Slavery and the Bible

Book suggestion: Is God a Moral Monster?: Making Sense of the Old Testament God by Paul Copan
A book that answers many of the sticky questions asked about the Old Testament.

1 Pet 3:15 But sanctify the Lord God in your hearts, and always be ready to give a defense to everyone who asks you a reason for the hope that is in you, with meekness and fear;


Do the simplest explanations, explain it away?

The seas are being parted
I recently saw a television show that talked about a rainstorm in Kansas City, Mo. That took place in the late 1800’s. This rainstorm for a brief time also included frogs falling from the sky. Way too many of them for them to have been nesting in the trees. It was such an unusual event that for years they thought the observers must have been mistaken. Later someone figured out that a waterspout could have been the explanation. A sort of water tornado picked up the frogs from a semi-local body of water and dropped them off as the waterspout was running out of energy. This explanation would have been fine for that event. They went one step further and said that the waterspout explained the plague of frogs, but would it?
The Biblical rain of frogs was not a surprise to Moses, God told Moses, and Moses told the Pharoh, and then Aaron was told to stretch out his staff over the local bodies of water before the plague of frogs came into being.  Then when the Pharoh told Moses to stop the frogs, Moses told him to wait till the next day. On the next day, all the frogs died, and everything stank.  The frogs in Kanas City left of their own free will. So the plague of frogs looked completely different than the surprise storm in Kansas City.
You have the other 9 plagues to consider, and how many of the plagues did not affect the Jews who wanted freedom from slavery.  If you want a natural explanation for the frogs in the Bible you have to explain away all ten plagues, and the reason why the Pharoh let the Jews go free.

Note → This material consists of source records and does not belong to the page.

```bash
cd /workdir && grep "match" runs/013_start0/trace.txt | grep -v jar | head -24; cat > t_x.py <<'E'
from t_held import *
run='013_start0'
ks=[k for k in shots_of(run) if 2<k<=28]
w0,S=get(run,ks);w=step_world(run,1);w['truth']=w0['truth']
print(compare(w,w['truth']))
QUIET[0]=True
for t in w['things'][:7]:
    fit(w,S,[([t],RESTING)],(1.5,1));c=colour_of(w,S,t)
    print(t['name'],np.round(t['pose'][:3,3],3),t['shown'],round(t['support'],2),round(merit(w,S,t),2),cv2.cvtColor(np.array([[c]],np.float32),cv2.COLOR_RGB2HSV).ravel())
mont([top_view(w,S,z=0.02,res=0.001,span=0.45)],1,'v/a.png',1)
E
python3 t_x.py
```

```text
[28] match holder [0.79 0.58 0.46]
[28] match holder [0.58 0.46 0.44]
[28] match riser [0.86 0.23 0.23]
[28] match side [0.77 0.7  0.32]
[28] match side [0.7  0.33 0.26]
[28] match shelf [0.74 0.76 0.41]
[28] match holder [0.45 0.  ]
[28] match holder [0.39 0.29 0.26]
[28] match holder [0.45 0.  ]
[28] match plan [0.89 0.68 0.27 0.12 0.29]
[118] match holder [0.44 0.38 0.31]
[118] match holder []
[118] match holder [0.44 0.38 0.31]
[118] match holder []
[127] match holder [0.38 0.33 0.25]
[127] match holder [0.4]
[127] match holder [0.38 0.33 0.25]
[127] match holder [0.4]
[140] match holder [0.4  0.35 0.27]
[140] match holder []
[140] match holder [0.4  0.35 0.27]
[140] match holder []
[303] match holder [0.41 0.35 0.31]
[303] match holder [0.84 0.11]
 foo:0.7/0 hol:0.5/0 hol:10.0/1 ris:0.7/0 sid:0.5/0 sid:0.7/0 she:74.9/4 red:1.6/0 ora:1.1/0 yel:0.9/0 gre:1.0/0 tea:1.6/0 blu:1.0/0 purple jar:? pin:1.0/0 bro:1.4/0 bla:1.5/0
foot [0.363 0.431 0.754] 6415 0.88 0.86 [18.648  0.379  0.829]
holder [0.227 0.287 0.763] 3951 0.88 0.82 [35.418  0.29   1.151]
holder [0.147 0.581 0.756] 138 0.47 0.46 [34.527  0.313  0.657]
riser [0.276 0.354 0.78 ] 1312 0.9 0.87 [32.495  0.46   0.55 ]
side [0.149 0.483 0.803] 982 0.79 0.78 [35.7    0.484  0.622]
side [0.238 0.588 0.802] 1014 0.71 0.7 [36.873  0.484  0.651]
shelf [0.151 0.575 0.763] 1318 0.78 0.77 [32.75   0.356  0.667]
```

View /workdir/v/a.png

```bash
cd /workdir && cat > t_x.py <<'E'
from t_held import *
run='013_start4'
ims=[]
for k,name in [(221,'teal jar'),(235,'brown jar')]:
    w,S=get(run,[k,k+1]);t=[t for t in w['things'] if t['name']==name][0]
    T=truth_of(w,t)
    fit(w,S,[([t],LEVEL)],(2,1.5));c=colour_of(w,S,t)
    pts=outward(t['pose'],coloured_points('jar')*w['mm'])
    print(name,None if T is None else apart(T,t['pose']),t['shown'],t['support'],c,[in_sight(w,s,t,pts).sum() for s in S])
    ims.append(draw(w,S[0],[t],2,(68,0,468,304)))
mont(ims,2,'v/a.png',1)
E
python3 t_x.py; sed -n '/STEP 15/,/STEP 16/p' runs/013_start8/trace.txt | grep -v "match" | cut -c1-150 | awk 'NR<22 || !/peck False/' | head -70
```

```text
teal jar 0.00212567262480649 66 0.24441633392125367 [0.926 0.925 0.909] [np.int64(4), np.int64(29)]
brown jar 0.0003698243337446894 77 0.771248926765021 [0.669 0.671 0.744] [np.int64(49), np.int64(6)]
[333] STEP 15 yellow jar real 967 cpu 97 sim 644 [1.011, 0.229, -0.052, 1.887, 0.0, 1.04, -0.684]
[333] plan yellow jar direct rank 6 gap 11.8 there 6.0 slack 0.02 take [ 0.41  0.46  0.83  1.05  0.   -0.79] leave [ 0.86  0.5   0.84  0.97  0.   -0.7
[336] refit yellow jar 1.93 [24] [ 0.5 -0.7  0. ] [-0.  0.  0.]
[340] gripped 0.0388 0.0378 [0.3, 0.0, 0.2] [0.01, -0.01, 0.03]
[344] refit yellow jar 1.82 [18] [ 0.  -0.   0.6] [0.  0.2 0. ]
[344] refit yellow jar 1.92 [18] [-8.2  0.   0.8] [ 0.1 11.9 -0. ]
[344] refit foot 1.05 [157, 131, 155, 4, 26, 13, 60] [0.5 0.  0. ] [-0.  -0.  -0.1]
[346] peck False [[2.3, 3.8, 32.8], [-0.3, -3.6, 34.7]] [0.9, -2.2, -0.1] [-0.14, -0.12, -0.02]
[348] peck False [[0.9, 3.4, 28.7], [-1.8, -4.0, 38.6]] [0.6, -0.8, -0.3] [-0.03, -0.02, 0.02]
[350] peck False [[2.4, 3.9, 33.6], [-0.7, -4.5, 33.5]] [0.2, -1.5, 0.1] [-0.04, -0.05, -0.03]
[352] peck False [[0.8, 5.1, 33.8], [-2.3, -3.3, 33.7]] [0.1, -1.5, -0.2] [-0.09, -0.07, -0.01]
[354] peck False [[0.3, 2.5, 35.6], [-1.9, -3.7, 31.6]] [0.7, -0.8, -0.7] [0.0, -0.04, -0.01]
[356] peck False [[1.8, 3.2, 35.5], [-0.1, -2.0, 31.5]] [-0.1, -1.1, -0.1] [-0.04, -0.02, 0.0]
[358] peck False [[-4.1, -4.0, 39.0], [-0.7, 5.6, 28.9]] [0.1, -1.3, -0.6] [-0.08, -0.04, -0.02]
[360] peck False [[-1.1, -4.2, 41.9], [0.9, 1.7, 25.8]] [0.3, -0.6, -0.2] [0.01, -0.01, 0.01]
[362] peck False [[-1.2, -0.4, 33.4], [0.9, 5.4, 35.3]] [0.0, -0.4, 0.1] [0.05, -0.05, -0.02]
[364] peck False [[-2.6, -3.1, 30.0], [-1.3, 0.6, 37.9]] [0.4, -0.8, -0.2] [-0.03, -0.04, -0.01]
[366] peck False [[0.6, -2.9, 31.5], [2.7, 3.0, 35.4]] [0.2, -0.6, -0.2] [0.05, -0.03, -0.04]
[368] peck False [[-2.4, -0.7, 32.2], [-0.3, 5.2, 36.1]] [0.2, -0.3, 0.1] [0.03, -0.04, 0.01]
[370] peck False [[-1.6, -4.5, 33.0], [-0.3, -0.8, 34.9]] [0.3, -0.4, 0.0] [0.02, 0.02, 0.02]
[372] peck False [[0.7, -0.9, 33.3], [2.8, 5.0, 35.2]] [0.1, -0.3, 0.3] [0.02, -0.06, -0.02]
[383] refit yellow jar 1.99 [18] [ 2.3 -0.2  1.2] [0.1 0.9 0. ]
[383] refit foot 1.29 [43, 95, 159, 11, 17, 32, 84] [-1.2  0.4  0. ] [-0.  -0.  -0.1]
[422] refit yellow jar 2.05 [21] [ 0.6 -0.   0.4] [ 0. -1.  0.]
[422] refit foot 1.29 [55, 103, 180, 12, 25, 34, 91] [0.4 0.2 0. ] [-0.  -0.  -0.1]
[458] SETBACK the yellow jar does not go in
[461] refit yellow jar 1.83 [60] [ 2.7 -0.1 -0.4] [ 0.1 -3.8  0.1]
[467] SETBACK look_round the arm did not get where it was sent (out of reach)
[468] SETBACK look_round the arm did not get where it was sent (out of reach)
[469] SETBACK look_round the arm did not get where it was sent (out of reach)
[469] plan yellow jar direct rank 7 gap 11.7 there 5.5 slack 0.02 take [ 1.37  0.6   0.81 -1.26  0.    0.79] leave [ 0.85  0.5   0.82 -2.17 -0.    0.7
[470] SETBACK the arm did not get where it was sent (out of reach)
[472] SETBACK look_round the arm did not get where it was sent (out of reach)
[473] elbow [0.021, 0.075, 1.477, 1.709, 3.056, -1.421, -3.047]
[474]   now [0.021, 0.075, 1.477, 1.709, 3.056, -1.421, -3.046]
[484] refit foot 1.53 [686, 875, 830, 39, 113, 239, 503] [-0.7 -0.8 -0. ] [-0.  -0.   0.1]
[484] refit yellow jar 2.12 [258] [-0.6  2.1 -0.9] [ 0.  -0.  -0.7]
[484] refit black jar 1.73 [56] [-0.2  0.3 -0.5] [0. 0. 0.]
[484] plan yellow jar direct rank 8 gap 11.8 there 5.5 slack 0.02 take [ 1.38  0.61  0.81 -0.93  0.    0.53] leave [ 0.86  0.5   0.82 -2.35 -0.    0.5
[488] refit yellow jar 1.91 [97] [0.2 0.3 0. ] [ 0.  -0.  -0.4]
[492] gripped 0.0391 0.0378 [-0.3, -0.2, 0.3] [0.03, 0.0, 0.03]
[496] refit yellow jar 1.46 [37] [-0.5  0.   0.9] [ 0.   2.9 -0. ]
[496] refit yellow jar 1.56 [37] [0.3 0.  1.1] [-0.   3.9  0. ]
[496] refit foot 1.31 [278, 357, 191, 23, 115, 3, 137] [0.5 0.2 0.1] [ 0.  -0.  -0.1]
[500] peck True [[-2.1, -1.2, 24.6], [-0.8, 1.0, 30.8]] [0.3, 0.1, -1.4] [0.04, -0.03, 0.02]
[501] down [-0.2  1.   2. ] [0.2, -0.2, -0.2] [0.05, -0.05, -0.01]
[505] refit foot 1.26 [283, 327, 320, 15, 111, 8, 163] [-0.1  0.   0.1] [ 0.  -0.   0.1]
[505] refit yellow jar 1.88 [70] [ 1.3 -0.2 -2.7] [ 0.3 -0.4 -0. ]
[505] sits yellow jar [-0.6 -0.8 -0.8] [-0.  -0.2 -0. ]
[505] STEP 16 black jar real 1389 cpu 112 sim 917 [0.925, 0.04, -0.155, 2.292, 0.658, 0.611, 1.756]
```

When I was reading up on the ten plagues of the Bible, I remembered a story that I heard years ago.

A boy was sitting on a park bench with one hand resting on an open Bible. He was loudly exclaiming his praise to God. “Hallelujah! Hallelujah! God is great!” he yelled without worrying whether anyone heard him or not.

Shortly after, along came a man who had recently completed some studies at a local university. Feeling very enlightened in the ways of truth and very eager to show this enlightenment, he asked the boy about the source of his joy.

“Hey” asked the boy in return with a bright laugh, “Don’t you have any idea what God is able to do? I just read that God opened up the waves of the Red Sea and led the whole nation of Israel right through the middle.”

The enlightened man laughed lightly, sat down next to the boy and began to try to open his eyes to the “realities” of the miracles of the Bible. “That can all be very easily explained. Modern scholarship has shown that the Red Sea in that area was only 10-inches deep at that time. It was no problem for the Israelites to wade across.”

The boy was stumped. His eyes wandered from the man back to the Bible laying open in his lap. The man, content that he had enlightened a poor, naive young person to the finer points of scientific insight, turned to go. Scarcely had he taken two steps when the boy began to rejoice and praise louder than before. The man turned to ask the reason for this resumed jubilation.

“Wow!” exclaimed the boy happily, “God is greater than I thought! Not only did He lead the whole nation of Israel through the Red Sea, He topped it off by drowning the whole Egyptian army in 10 inches of water!”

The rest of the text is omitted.